2426 - MGLL-Driven Ferroptosis via ATG9A-Mediated Lipid Mobilization Enhances Radiosensitivity in NSCLC

Purpose/Objective(s): Lipid metabolism reprogramming has drawn significant attention due to its pivotal role in tumor initiation, progression, and therapeutic resistance. Monoacylglycerol lipase (MGLL), a key enzyme in lipid metabolism, hydrolyzes monoacylglycerols to release free fatty acids (FAs). Additionally, mitochondrial FA ß-oxidation is a major source of cellular reactive oxygen species (ROS), which can induce lipid peroxidation and ultimately trigger ferroptosis. In this study, we aim to elucidate the essential role of MGLL in mediating the radiosensitivity of non-small cell lung cancer (NSCLC).

Materials/Methods: Metabolomics via UPLC-MS/MS revealed lipid metabolism changes of NSCLC cells after radiotherapy (RT). TMT quantitative proteomics identified MGLL as a key protein in NSCLC radioresistant cell lines. IHC analysis of NSCLC tissues showed differential MGLL expression and lipid content. MGLL knockout and overexpression cell lines were used to assess radiosensitivity via Flow Cytometry, Immunofluorescence (IF), comet and colony formation assays. Co-IP-MS identified MGLL-interacting proteins. RNA-Seq and GSEA highlighted ferroptosis-related pathways. Mitochondrial OCR was measured using the Oroboros O2K system.
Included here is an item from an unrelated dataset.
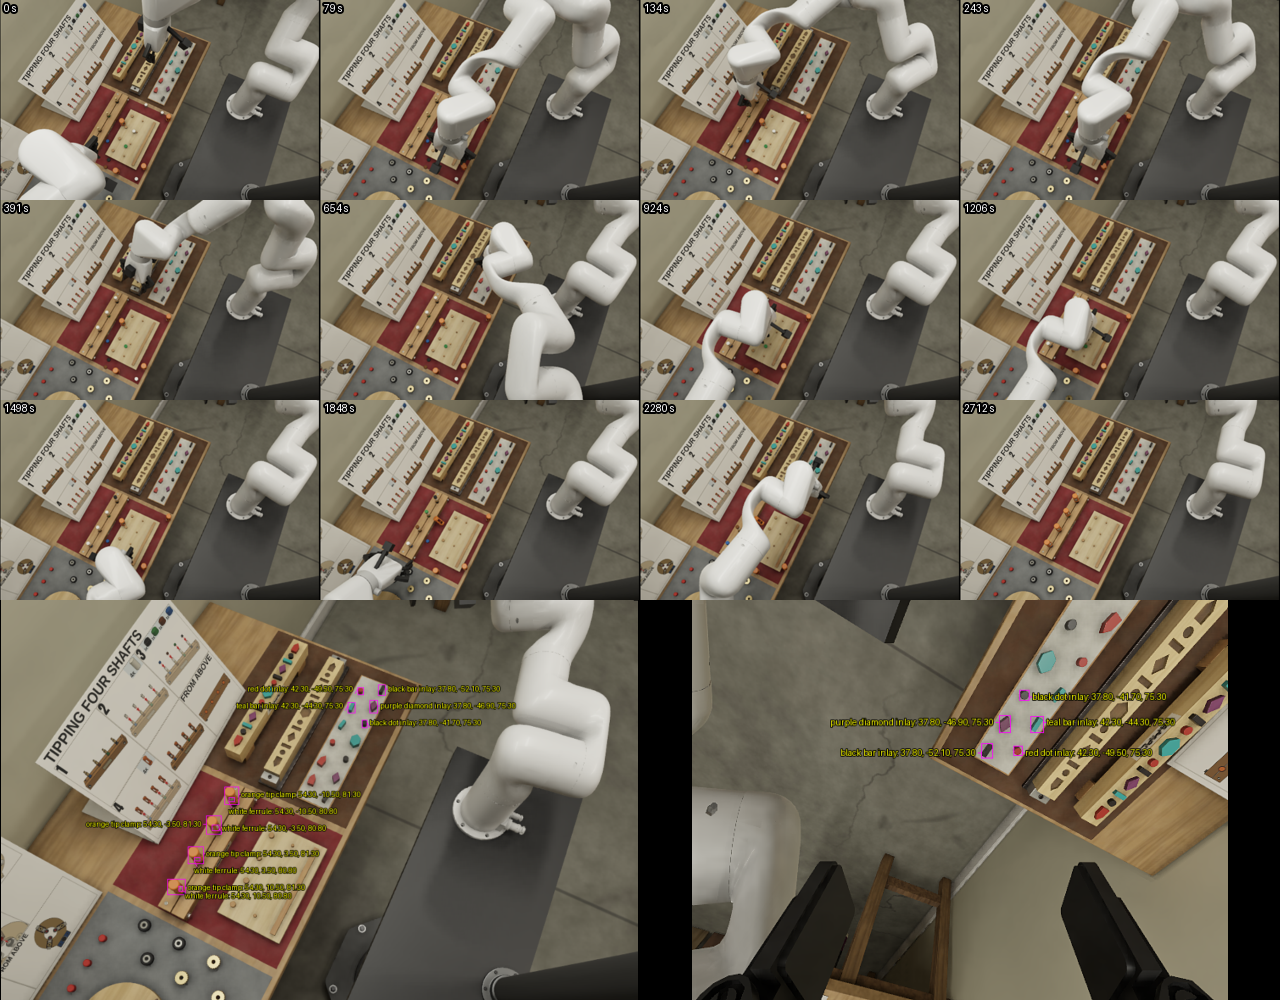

Results: The study demonstrated MGLL expression was downregulated in radioresistant cell lines compared to their parental counterparts. Clinical samples revealed that patients with higher MGLL expression exhibited better responses to RT. Functional experiments confirmed MGLL overexpression in NSCLC cells amplified the radiosensitivity. Moreover, by reintroducing either wild-type MGLL or enzyme-active-site mutant plasmids into MGLL knockout cells, we proved that the radiosensitizing effect of MGLL is dependent on its enzymatic activity. Additionally, treatment with 2-Arachidonoylglycerol (2-AG), a substrate of MGLL, sensitized the anti-tumor effects of RT. To identify the interacting networks of MGLL, we performed IP-MS and identified ATG9A as an interacting partner. Subsequent IF studies showed that MGLL altered ATG9A localization, promoting its accumulation on lipid droplets rather than small vesicles. Furthermore, ATG9A mobilizes FAs, hydrolyzing by MGLL, to the mitochondria, where it drives fatty acid ß-oxidation and oxidative phosphorylation. Ultimately, overexpression of MGLL in cells post- RT led to a significant increase in ROS and ferroptosis levels, which enhanced the radiosensitivity of NSCLC cells.

Conclusion: Our study elucidates the MGLL/ATG9A/ROS axis following RT. MGLL modulates the subcellular localization of ATG9A, facilitating the translocation of fatty acids to the mitochondria, thereby promoting ferroptosis in cells. Augmenting MGLL expression may represent a promising strategy to enhance radiosensitivity in clinical RT.